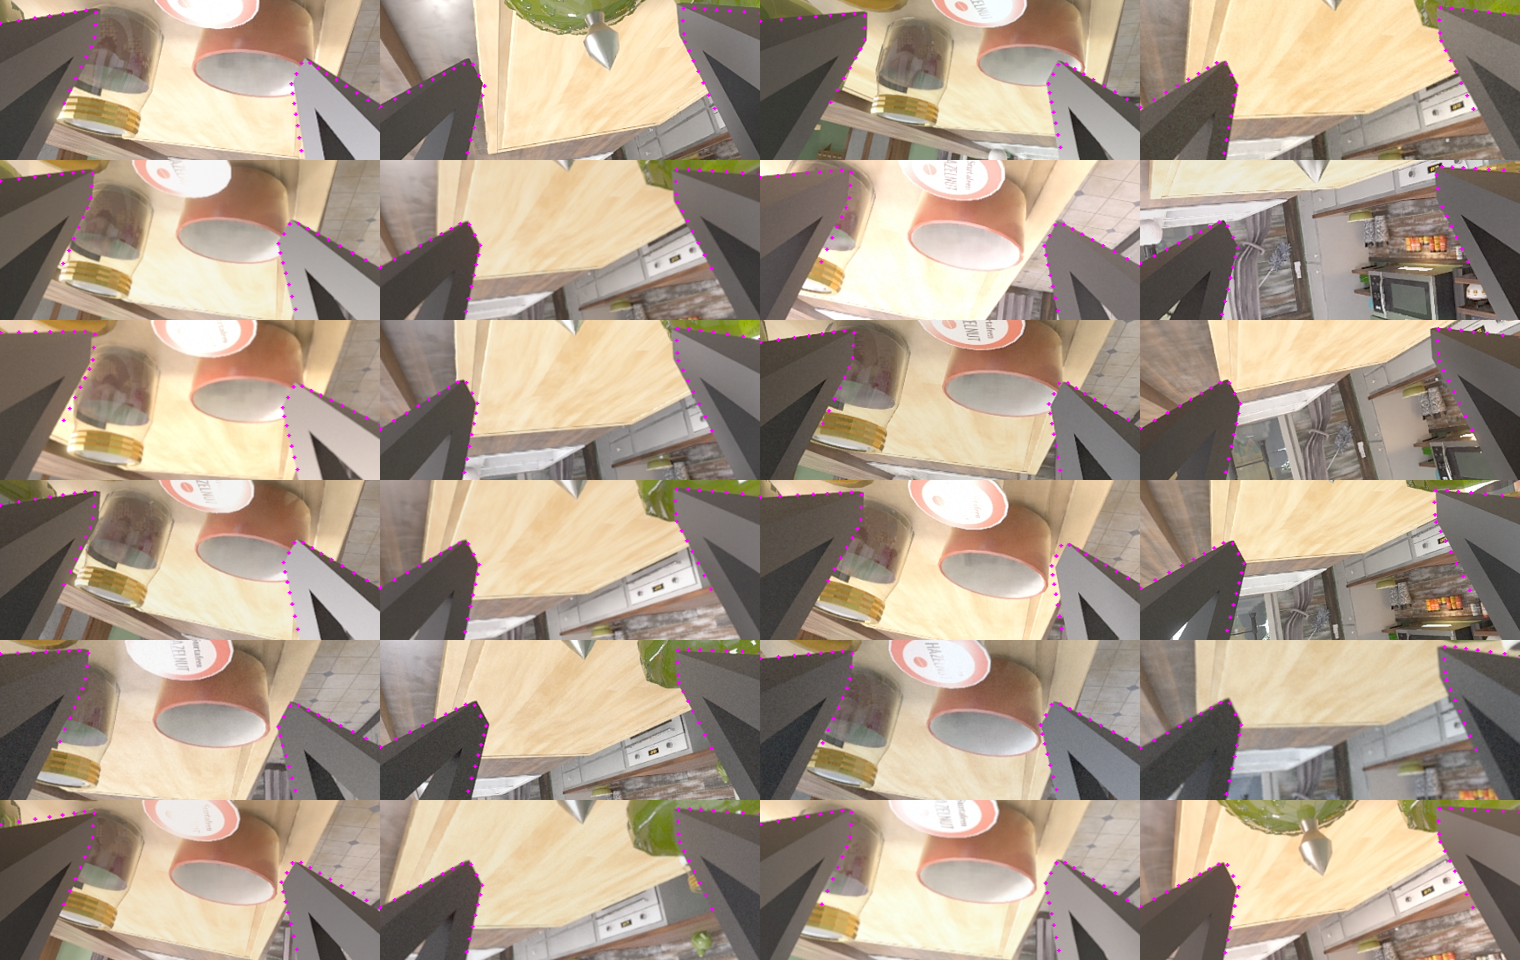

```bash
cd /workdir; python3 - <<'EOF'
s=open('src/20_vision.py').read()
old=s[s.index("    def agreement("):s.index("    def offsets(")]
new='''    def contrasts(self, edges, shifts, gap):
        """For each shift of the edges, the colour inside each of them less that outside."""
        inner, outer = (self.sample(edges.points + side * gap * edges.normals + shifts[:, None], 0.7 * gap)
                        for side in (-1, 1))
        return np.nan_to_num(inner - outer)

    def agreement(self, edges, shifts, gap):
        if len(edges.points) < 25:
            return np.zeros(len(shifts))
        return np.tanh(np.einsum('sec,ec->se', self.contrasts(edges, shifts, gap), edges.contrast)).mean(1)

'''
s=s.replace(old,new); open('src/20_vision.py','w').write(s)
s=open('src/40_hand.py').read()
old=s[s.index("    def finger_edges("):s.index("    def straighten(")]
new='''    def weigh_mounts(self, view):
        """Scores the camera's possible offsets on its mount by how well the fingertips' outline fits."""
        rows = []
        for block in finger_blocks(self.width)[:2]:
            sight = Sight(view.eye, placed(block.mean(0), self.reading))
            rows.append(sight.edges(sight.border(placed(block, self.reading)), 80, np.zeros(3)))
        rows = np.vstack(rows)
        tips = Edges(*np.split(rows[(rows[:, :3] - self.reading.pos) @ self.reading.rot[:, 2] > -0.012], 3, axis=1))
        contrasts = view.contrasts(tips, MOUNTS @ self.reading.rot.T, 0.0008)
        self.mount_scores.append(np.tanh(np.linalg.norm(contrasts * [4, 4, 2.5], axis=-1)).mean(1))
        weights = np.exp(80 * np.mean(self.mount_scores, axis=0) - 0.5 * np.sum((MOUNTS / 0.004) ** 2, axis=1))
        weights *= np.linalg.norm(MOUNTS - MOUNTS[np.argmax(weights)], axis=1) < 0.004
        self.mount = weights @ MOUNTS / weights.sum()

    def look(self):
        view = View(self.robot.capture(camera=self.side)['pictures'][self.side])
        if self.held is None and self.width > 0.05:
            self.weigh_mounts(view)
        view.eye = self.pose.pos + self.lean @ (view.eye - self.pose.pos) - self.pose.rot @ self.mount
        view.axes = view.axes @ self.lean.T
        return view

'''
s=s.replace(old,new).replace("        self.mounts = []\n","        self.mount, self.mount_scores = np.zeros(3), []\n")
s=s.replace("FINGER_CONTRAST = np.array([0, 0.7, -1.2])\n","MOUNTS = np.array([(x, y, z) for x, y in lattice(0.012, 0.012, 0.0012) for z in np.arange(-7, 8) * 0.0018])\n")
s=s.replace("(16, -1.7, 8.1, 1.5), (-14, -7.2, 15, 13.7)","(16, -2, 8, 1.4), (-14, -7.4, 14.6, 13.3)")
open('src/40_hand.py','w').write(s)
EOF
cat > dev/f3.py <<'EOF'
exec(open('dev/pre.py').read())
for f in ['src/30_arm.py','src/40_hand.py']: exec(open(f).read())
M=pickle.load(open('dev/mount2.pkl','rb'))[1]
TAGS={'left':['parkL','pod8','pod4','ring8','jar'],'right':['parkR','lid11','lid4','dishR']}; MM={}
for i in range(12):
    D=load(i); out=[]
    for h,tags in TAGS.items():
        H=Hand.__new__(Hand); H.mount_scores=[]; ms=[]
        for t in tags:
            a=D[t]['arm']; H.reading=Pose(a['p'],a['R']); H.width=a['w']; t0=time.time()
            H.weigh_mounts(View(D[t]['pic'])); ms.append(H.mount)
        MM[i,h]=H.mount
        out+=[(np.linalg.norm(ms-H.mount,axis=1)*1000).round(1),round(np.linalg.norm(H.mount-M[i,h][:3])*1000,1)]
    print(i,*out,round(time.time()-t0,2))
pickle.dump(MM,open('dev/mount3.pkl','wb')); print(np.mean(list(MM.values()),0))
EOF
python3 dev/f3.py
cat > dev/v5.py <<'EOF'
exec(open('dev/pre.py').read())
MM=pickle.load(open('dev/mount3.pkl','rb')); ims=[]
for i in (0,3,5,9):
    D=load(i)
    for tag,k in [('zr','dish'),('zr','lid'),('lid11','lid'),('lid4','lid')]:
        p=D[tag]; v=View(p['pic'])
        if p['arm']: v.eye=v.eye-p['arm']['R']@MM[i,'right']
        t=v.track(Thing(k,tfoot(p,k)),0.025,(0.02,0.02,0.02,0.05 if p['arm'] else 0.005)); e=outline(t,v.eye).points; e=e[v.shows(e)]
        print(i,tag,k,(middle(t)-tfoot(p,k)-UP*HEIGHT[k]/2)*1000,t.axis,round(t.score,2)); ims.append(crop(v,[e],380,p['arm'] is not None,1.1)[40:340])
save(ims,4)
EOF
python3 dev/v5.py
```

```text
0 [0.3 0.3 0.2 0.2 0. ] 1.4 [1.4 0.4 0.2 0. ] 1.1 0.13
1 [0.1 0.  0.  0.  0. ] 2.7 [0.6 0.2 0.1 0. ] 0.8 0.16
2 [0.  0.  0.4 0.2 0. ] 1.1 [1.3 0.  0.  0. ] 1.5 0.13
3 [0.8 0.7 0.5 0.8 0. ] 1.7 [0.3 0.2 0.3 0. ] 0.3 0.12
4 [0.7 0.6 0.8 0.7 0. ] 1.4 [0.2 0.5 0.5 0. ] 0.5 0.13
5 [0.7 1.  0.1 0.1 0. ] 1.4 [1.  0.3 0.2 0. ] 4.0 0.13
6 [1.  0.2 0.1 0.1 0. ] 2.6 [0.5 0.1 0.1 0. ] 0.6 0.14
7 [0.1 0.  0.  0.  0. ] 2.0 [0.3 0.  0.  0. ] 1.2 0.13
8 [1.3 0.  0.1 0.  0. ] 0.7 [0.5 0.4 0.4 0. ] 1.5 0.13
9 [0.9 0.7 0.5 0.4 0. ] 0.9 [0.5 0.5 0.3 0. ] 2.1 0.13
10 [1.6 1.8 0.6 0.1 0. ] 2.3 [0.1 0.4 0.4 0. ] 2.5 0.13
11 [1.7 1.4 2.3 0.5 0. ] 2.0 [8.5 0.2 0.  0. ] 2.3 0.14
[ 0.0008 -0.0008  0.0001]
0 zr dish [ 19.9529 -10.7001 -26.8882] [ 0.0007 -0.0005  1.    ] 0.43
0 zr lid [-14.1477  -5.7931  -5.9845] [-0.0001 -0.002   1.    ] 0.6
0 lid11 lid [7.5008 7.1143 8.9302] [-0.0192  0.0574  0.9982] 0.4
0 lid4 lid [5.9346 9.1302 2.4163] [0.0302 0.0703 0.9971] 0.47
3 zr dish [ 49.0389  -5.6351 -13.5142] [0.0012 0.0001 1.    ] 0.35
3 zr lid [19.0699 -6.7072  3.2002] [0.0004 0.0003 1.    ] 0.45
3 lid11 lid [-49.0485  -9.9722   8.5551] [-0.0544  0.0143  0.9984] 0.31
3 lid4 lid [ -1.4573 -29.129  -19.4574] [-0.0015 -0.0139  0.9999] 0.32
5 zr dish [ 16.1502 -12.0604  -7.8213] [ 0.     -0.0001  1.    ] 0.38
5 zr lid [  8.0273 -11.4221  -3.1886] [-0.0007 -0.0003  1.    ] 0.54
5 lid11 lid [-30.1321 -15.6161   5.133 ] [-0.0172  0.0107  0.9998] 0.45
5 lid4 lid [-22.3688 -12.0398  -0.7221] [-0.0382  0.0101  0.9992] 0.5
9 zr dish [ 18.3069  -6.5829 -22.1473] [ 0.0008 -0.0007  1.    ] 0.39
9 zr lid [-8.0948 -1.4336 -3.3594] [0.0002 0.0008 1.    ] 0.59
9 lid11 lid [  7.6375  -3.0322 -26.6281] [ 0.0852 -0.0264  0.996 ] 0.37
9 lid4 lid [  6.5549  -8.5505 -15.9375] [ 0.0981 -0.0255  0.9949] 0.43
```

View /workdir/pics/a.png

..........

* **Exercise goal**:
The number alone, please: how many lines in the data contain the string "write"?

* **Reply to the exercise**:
2